Аххаг молчал, и Маан тоже. Рапах, мгновенно взмокший, украдкой вытер лоб и продолжал:
- Слушается дело Даггара, тысячника, военного вождя союза атмов, подчиненного темника Нгара…
- Довольно, - перебил Аххаг. - Все давно уже ясно. Изменники Даггар, Иггар и Агар нарушили присягу, оставили своего командира и повернули войско назад, вопреки приказу. Так, Даггар?
- Великий царь, когда мы стояли в Суэ, и к городу приближался большой отряд неприятелей, к Нгару прибыл гонец из Нуанны. Он привез приказ, подписанный темником Ассимом: немедленно возвращаться в столицу.
- Ассим - предатель! - встрепенулся Маан. И тут же судорожно поклонился Аххагу.
- Неважно. Темник Ассим не имел права приказывать темнику Нгару. Гонец был подослан нашими врагами.
- Этого я не знаю, великий царь, - сказал Даггар. - Письмо было скреплено печатью Ассима и… и твоей собственной, царь.
Не было только подписи.
- Это Крисс! Это он похитил царскую печать! - снова встрепенулся Маан.
Аххаг поднял руку, унизанную перстнями.
- Печать, как видите, при мне.
Рапах, строчивший протокол, замер.
Маан приоткрыл было рот, непонимающе глядя на царя.

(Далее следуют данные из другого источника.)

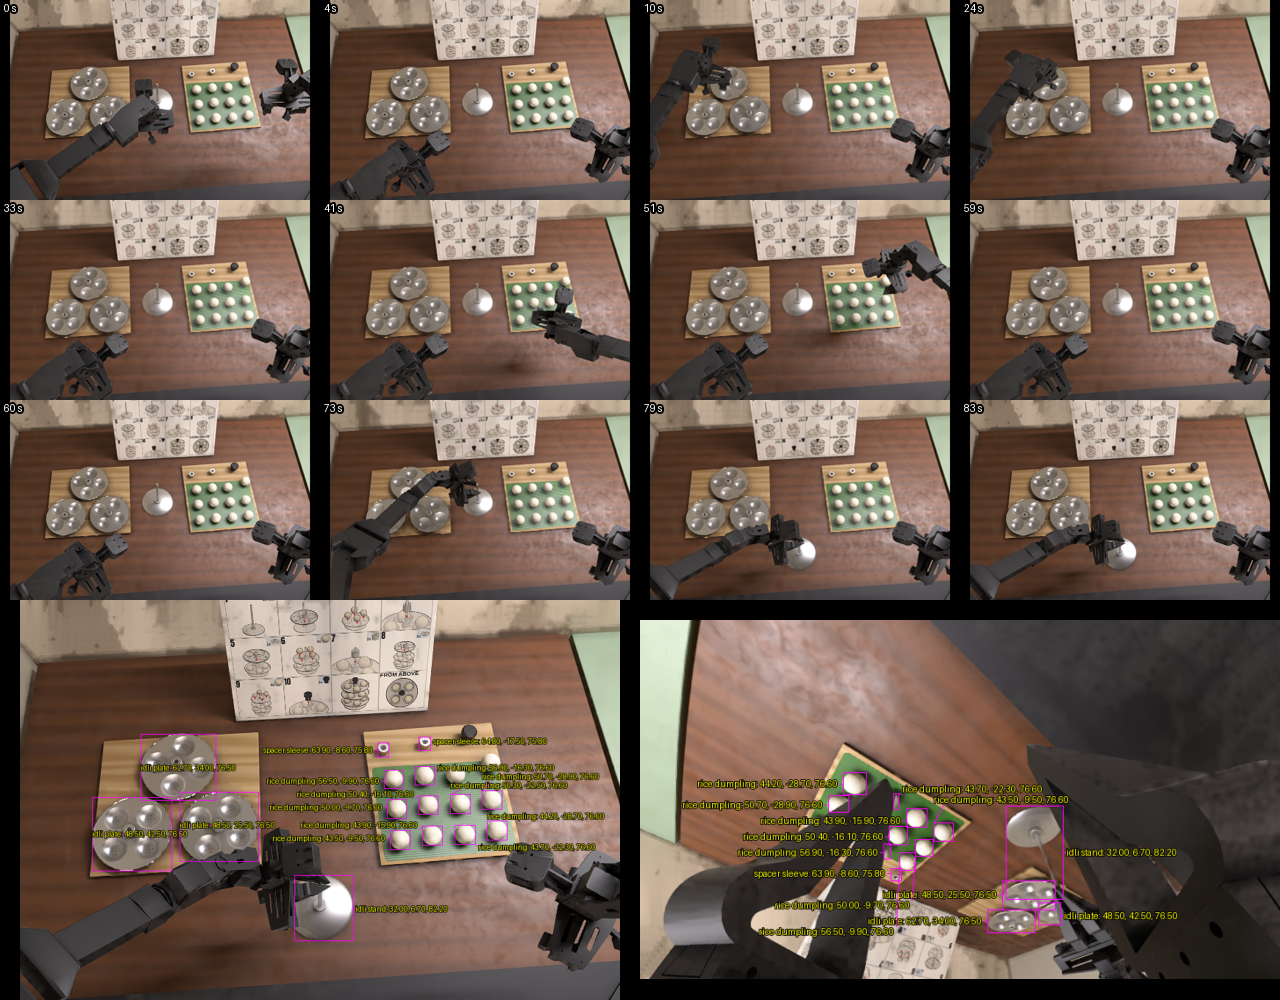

- Я не посылал никакого гонца, - Аххаг почему-то вздохнул, посмотрел на свою руку и опустил ее. - Но печатью, конечно, мог кто-то воспользоваться. Не знаю, как.
Он взглянул на Маана.
Маан побледнел и вскочил:
- Великий царь!.. Неужели ты думаешь…
- То, что я думаю, тебя не касается, глупый сотник. Ты ведь не сможешь прочесть грамоту, написанную тайнописью. Тем более, не сможешь ее написать… Даггар, ты читал это письмо?
- Нет, господин.
- А гонец был допрошен?
- Его допрашивал Шумаар, сотник. Я не знаю, что сказал гонец.
По виду, он был похож на киаттца.
- Так я и думал… - Аххаг еще раз вздохнул, взглянул на Даггара исподлобья и сказал: - Я знаю, Даггар, что твой отец верно служил моему отцу. Я помню и то, как ты спас меня на стенах крепости Лувензор, где укрылся последний король Арроля.
Я не хочу твоей смерти… Впрочем, все это уже совершенно не важно…
Аххаг крикнул что-то по-нуаннийски. Из темного прохода появились несколько фигур - странных фигур в нуаннийских одеждах, с капюшонами на головах.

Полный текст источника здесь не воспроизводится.